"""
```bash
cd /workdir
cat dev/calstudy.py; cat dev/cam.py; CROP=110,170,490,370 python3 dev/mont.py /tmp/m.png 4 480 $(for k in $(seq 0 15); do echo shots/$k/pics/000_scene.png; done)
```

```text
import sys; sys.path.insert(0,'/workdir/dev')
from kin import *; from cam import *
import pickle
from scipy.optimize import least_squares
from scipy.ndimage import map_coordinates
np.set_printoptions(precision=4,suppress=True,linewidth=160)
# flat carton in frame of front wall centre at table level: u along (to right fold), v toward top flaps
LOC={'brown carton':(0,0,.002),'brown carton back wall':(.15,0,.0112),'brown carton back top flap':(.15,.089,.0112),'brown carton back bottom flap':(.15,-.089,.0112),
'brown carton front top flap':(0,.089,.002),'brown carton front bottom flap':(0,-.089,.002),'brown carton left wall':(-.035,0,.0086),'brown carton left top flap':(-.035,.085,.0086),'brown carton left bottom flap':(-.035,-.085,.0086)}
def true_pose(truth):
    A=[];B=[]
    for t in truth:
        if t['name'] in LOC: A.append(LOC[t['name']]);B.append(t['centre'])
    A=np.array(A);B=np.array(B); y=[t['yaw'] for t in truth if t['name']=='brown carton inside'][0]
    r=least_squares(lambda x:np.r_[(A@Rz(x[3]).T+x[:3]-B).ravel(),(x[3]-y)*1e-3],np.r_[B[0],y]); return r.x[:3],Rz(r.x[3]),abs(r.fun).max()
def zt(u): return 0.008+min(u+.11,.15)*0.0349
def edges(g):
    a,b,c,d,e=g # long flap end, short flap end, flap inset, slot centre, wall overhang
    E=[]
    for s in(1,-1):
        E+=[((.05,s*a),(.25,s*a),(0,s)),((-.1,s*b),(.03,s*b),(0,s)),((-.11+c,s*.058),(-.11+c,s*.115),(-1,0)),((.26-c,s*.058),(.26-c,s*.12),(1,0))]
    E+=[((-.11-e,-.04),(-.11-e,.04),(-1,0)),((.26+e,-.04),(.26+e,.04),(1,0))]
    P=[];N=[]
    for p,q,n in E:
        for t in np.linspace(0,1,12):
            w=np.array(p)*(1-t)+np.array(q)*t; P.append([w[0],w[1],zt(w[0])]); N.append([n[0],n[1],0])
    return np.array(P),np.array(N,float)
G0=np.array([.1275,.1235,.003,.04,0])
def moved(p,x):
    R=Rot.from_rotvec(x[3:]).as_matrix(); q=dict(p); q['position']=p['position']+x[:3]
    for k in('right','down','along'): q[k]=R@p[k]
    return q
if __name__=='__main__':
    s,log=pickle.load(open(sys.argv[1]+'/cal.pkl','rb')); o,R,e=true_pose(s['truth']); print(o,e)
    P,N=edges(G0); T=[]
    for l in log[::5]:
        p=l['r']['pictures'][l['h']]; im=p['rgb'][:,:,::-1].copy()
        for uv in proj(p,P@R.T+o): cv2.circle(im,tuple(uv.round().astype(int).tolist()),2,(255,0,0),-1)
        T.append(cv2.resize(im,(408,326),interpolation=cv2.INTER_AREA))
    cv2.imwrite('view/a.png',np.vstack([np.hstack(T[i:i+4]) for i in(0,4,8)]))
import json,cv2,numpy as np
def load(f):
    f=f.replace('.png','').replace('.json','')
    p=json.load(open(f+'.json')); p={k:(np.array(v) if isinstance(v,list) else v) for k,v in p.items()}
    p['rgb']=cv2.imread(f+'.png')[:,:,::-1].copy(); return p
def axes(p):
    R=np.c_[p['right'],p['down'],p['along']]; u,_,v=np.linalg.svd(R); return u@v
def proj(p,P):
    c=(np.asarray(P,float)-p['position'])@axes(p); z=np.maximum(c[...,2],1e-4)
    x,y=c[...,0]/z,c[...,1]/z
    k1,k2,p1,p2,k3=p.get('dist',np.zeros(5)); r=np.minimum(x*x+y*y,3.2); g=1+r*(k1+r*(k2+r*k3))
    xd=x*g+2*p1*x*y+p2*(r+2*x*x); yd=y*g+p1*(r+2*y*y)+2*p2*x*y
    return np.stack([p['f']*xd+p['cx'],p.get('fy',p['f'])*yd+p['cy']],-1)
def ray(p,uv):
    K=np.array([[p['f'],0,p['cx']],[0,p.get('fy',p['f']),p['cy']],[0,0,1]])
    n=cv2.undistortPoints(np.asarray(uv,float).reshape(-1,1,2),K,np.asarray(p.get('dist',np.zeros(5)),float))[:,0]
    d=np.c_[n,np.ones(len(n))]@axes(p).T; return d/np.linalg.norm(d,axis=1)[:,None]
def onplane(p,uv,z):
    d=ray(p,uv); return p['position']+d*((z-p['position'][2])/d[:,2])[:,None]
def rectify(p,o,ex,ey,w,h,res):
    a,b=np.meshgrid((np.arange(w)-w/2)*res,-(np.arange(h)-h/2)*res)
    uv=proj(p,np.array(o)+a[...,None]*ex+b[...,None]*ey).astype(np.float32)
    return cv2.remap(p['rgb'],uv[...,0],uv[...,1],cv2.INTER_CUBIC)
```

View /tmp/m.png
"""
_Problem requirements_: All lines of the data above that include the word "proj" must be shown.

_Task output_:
        for uv in proj(p,P@R.T+o): cv2.circle(im,tuple(uv.round().astype(int).tolist()),2,(255,0,0),-1)
def proj(p,P):
    uv=proj(p,np.array(o)+a[...,None]*ex+b[...,None]*ey).astype(np.float32)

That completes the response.